Kathlen Heloise Pfiffer

Minha saia e blusa amassadas no chão, meu cabelo molhado sobre o travesseiro, seu bafo quente no meu ouvido e seus braços me segurando, me enlaçando sobre seu peito. Silêncio. Silêncio perdido porque tudo que havia que ser dito já foi dito, tudo que havia que ser sentido já foi sentido, tudo que havia que ser esperado foi realizado. Silêncio no ar, mas não. Nossos corpos falam por si, falam entre si, sentem um ao outro. Minhas pernas ainda tremem e tuas costas ainda se sentem arranhadas. E tudo que eu quis estava diante de mim, descansando os olhos (e ao mesmo tempo não me deixando dormir). Você parecia não saber ao certo o que sentir, mas eu tinha todos os sentimentos do mundo em mim. Era só olhar para meus olhos brilhando na escuridão que você iria saber, iria notar, era só ter olhado. Era só ter olhado e ter dito de volta o que meu olhar lhe dizia. Era só ter me abraçado um pouco mais antes de ir embora, era só ter feito com que eu me sentisse um pouco mais que um corpo, um pouco mais que uma tarde de folga. Era só ter dito por que eu vim até você. (e mais reticências)

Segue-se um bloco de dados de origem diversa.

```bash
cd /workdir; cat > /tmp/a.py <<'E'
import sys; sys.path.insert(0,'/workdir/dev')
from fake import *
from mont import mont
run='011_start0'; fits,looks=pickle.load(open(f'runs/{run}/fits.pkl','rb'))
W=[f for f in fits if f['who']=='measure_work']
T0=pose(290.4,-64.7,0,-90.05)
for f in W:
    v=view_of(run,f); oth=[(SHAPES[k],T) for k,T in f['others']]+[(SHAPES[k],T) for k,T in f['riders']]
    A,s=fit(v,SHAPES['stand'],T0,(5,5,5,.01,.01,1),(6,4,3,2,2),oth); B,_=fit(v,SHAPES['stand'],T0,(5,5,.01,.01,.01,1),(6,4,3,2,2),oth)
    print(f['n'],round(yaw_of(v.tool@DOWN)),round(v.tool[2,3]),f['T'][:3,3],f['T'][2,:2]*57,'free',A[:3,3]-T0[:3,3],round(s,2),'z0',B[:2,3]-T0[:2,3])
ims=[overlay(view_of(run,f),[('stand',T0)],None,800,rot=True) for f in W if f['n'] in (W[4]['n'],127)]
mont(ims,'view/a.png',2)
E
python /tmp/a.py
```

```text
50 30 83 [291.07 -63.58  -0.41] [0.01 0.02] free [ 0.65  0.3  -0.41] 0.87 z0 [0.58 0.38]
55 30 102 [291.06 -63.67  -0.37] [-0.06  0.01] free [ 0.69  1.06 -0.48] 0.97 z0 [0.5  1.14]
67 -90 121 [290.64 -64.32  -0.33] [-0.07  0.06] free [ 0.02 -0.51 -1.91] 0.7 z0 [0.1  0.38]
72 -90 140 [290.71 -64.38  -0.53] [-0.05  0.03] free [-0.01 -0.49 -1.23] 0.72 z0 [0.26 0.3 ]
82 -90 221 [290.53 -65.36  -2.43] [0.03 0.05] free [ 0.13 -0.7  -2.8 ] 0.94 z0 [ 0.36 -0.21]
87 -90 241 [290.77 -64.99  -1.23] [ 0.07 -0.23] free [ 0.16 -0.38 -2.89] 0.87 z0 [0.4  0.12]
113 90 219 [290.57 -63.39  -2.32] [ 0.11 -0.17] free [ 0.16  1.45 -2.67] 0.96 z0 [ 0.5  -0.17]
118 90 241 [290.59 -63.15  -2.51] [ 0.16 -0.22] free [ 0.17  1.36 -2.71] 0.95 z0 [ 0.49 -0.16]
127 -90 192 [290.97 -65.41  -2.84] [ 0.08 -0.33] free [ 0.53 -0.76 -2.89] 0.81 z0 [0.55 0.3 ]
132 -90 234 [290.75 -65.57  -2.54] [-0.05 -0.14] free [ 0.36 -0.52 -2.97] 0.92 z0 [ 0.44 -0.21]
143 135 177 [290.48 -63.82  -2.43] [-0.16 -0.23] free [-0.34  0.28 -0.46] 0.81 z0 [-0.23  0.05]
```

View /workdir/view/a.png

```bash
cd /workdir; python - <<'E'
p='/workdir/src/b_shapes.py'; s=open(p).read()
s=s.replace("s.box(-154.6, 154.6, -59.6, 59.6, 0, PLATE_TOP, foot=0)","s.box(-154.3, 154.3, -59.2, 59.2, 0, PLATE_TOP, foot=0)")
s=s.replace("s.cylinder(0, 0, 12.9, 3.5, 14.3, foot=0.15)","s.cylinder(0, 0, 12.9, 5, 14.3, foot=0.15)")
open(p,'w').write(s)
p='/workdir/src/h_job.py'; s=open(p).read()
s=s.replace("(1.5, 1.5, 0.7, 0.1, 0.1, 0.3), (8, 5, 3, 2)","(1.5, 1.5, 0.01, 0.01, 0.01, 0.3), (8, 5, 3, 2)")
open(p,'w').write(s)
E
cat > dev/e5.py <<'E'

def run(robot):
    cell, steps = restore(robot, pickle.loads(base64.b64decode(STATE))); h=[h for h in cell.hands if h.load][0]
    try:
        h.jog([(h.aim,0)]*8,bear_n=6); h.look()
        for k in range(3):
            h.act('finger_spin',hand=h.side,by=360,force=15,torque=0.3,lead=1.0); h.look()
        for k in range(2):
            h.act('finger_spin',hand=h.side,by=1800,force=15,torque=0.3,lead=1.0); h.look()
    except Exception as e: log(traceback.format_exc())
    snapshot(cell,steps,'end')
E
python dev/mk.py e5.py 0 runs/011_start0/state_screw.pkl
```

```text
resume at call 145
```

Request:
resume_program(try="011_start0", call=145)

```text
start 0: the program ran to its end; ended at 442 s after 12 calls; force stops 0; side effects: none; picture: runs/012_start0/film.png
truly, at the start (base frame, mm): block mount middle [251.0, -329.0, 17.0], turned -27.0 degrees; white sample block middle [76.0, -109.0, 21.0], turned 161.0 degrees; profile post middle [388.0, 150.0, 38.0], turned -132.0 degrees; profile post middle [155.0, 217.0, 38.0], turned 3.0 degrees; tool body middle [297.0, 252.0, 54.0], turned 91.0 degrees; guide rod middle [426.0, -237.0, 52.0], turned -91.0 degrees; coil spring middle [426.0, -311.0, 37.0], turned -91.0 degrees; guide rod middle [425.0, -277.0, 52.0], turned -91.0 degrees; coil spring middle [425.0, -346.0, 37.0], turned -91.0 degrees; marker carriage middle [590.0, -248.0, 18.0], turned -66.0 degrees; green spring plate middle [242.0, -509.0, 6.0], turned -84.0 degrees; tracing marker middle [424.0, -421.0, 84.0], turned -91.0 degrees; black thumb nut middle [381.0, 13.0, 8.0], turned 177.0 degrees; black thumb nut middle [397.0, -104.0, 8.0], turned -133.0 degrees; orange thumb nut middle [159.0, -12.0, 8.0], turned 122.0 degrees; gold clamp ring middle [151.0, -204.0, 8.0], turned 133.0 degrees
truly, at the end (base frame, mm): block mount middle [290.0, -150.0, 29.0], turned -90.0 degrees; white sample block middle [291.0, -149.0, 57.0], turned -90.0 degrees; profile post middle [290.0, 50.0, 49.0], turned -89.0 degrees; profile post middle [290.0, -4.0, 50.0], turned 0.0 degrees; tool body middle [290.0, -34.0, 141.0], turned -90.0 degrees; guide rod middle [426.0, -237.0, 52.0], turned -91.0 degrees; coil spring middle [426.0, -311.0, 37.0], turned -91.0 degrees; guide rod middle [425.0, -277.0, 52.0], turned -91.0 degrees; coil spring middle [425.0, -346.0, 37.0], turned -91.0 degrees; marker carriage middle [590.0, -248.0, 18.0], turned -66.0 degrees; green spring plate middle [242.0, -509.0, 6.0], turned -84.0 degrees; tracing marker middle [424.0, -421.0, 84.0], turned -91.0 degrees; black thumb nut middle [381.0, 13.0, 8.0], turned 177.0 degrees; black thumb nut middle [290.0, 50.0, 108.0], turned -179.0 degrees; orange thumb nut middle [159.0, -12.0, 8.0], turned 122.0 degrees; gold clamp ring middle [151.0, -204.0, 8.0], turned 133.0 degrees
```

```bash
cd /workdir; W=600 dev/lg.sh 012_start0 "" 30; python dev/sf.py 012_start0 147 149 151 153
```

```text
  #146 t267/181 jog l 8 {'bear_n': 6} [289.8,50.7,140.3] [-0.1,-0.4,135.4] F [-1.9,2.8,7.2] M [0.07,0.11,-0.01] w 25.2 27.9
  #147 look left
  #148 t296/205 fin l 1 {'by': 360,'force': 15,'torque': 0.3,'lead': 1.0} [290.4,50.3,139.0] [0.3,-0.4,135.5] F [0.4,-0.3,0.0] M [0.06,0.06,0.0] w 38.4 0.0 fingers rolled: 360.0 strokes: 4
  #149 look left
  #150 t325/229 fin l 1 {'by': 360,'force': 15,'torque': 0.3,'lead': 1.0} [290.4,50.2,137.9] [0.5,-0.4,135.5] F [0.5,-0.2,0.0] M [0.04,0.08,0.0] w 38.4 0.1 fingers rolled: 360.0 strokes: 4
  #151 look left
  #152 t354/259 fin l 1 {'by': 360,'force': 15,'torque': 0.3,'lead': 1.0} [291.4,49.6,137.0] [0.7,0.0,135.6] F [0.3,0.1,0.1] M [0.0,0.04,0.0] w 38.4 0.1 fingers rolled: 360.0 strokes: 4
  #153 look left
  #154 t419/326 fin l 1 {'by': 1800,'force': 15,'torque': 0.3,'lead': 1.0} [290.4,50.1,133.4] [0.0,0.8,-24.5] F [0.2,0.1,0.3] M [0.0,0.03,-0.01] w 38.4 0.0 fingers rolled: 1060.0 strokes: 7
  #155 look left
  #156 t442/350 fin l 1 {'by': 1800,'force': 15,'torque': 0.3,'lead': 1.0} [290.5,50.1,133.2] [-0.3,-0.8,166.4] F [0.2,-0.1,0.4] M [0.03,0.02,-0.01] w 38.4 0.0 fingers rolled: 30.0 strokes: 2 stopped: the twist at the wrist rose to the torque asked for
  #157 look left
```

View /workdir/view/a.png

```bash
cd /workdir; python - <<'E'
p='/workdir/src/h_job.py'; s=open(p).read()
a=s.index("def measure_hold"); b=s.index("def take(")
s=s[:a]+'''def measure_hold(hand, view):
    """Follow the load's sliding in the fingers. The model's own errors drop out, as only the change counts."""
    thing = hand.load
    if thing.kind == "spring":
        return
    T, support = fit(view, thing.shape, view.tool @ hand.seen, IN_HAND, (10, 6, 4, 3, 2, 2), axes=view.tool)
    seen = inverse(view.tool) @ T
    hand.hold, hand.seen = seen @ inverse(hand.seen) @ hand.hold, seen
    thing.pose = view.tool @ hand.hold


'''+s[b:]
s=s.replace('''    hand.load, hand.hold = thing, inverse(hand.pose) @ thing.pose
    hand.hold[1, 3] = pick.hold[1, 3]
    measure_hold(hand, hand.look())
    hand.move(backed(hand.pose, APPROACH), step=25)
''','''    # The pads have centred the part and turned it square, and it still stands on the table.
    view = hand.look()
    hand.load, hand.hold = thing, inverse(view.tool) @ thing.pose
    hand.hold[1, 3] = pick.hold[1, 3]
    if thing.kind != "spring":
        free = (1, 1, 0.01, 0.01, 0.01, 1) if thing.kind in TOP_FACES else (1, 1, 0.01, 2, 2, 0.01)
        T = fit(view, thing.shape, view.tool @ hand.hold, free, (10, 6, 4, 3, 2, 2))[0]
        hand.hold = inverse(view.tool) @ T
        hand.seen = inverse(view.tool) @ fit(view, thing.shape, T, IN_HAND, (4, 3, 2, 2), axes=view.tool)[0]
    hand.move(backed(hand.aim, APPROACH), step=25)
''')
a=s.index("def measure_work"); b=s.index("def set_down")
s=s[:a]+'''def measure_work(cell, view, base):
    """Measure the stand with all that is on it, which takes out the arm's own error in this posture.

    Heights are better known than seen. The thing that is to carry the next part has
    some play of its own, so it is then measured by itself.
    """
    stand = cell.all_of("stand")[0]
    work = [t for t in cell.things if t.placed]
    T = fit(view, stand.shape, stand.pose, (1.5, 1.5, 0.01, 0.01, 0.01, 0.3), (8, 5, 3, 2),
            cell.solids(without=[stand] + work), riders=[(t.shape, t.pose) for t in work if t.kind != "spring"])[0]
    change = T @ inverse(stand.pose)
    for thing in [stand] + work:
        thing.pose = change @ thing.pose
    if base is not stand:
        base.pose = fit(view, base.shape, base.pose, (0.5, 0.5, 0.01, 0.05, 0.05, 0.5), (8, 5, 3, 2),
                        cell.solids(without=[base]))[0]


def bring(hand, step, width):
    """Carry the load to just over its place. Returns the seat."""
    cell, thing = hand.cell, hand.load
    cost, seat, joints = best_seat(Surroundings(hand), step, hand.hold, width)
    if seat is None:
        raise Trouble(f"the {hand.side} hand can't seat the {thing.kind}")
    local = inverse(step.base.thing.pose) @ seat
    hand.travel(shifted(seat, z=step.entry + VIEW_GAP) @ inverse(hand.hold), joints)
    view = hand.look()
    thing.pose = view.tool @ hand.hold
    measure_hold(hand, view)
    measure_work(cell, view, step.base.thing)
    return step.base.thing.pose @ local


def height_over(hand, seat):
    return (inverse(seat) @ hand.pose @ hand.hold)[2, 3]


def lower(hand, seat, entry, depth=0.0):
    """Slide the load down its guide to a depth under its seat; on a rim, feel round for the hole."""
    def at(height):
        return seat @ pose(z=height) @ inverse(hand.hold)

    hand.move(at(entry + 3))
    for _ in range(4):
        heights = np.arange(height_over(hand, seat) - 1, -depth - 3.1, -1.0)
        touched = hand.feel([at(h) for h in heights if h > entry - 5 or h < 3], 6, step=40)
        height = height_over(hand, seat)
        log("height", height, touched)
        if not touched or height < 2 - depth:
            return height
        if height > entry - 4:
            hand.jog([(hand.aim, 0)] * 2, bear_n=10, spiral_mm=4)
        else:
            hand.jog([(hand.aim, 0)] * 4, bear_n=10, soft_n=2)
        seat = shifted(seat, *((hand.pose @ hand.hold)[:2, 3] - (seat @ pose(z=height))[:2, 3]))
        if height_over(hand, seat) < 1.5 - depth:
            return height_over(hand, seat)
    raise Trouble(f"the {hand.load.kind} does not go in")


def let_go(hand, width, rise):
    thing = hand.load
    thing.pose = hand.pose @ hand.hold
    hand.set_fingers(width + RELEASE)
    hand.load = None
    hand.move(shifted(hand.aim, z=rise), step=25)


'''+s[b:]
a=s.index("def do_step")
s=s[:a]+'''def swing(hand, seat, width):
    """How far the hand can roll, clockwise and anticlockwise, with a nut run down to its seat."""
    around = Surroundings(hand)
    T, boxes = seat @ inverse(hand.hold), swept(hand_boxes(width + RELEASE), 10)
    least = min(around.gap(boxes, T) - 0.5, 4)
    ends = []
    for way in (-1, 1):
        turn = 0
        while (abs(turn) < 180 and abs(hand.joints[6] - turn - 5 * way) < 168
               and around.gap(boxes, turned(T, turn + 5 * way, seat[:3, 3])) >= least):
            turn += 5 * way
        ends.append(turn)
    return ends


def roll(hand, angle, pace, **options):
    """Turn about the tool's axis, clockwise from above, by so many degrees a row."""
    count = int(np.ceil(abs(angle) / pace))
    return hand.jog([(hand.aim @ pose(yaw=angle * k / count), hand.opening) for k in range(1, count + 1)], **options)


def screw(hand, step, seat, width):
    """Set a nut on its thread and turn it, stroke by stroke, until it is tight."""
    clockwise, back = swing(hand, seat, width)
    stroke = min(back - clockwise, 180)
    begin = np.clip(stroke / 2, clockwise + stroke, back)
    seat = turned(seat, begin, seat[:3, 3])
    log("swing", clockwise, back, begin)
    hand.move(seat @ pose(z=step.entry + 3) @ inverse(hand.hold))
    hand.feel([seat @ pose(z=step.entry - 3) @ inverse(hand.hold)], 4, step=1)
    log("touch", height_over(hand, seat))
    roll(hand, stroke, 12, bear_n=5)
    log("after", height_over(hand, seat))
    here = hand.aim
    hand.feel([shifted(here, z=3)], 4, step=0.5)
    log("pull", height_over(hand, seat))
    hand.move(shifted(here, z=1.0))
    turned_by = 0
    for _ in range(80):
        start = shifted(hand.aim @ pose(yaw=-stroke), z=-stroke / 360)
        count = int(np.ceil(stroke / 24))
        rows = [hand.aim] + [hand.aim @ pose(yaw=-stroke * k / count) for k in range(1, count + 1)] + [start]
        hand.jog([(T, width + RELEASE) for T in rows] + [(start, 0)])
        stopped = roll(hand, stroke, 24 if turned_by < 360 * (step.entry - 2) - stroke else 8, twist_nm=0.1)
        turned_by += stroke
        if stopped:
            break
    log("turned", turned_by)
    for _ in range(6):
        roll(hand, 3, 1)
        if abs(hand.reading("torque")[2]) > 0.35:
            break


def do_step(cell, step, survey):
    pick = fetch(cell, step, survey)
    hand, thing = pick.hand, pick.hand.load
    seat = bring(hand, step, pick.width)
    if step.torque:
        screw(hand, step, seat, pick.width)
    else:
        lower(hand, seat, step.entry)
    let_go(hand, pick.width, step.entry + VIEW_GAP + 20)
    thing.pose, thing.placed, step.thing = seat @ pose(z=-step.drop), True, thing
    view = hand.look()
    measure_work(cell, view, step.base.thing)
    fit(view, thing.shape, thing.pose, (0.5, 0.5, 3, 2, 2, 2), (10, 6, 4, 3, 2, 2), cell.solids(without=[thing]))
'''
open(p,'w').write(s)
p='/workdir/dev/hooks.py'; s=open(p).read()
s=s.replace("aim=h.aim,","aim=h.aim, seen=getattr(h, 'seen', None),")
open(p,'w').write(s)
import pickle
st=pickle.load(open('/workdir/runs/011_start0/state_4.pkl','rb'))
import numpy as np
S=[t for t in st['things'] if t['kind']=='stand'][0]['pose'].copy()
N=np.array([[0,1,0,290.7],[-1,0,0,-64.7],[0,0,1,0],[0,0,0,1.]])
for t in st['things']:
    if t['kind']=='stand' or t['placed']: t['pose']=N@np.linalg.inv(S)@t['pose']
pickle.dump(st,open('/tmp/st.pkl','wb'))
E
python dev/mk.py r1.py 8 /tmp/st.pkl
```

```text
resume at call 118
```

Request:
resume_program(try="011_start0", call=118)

...reticências que se repetem. Sempre.

E então você me liga, me convidando pra um café, pra uma conversa. Pra dar boas risadas, pra contar o seu dia e dizer como anda mal de saúde. Diz que me ama (no silêncio vazio), desliga. E eu vou até sua casa. Eu atravesso a cidade rumo ao que me mantém mais acordada, mais viva, mais alegre, mais arrumada inclusive. Vou porque sua companhia é prazerosa, porque eu adoro seu jeitinho desleixado de falar (por mais que eu critique), porque sua cama é confortável e seu chuveiro é quentinho. Eu vou por você. Por seus carinhos, suas reclamações de como eu ando desligada, por nossos planos, por seu peito acolhedor. Vou porque eu sei que você não anda se alimentando direito, porque seu sorriso me seduz e seu olhar me paralisa. Eu vou também porque eu te amo (a verdade é que esse é o primeiro motivo na hierarquia). Porque eu insisto em te amar.

kety

Kathlen Heloise Pfiffer

Agora, de verdade verdadeira, eu sei o que é.
Sei o que é sentir aquele aperto no peito, aquele vento que traz um perfume.
Sei o que é olhar repetidamente para uma foto,
esperando que alguém saia de dentro dela e se materialize na minha frente.
Sei o que é dormir com o celular ao lado esperando uma ligação,
e também sei o que é não conseguir dormir,
morrendo de preocupação por saber que ele não está se alimentando direito.
Sei bem o quão demorada pode ser uma semana, ou quão lento pode ser o passar de um ou dois dias.
Sei agora que aquelas cenas de filmes, do mocinho encontrando a mocinha depois de um tempo, é verdadeira sim.
Sei o gosto da ansiedade, aprendi também o gosto amargo da despedida.
Mas que se torna bem doce no próximo encontro.
Agora eu sei o que é a saudade. (mas sei melhor ainda como é bom matar ela).

kety

Kathlen Heloise Pfiffer

é um gostinho assim bem doce, daqueles que lembram o verão, o calor, a brisa do mar.
gostinho da última bolacha do pacote, do ultimo pedaço de pizza. melhor dizendo, do último gole de coca cola (assim é bem mais sincero)
um gostinho apimentado, sonhado, fantasiado. gostinho de domingos de manhã, aqueles domingos de manhã.
gostinho de escurinho, de beijinho na nuca e segredinho ao pé do ouvido.
gostinho de filme na sala, de conversa na varanda, de riso na cozinha,e de.. bom, o resto dos cômodos deixa pra lá.
um gostinho que arrepia o pelo, um gostinho que é 'inho' só na palavra, porque é forte, é arrebatador, é viciante.
mas quem diria, é leve.
é um gostinho de quero mais -você
(pra ele)
kety

Kathlen Heloise Pfiffer

Eu olho para trás e você ainda é aquele ali, parado na esquina, sorrindo meio desengonçado, esperando que eu abra o portão. Esperando que eu te abrace e depois te beije, e que te diga que sua camisa não combina com sua calça. Eu olho para trás e você ainda é o meninão que ri das minhas piadas, que passa a tarde inteira jogando cartas com minha avó enquanto eu faço as unhas, que sabe que odeio que mexam no meu pé (e que sempre o faz para me ver ficar brava). Eu olho para trás e você ainda é o homem que me faz mais mulher, que me arrepia o pêlo, que balbucia meu nome com fervor, que me segura pela cintura e aperta forte meu corpo contra o seu. Eu olho para trás e você ainda é o amigo que me ouve, o único que me conhece por inteiro, de alma, que conhece cada centímetro de mim. Conhece todas minhas manias, todos os meus sorrisos, todos os meus olhares. Eu olho para trás e você ainda é o confidente que sabe meus segredos, meus medos, meus crimes, meus sonhos.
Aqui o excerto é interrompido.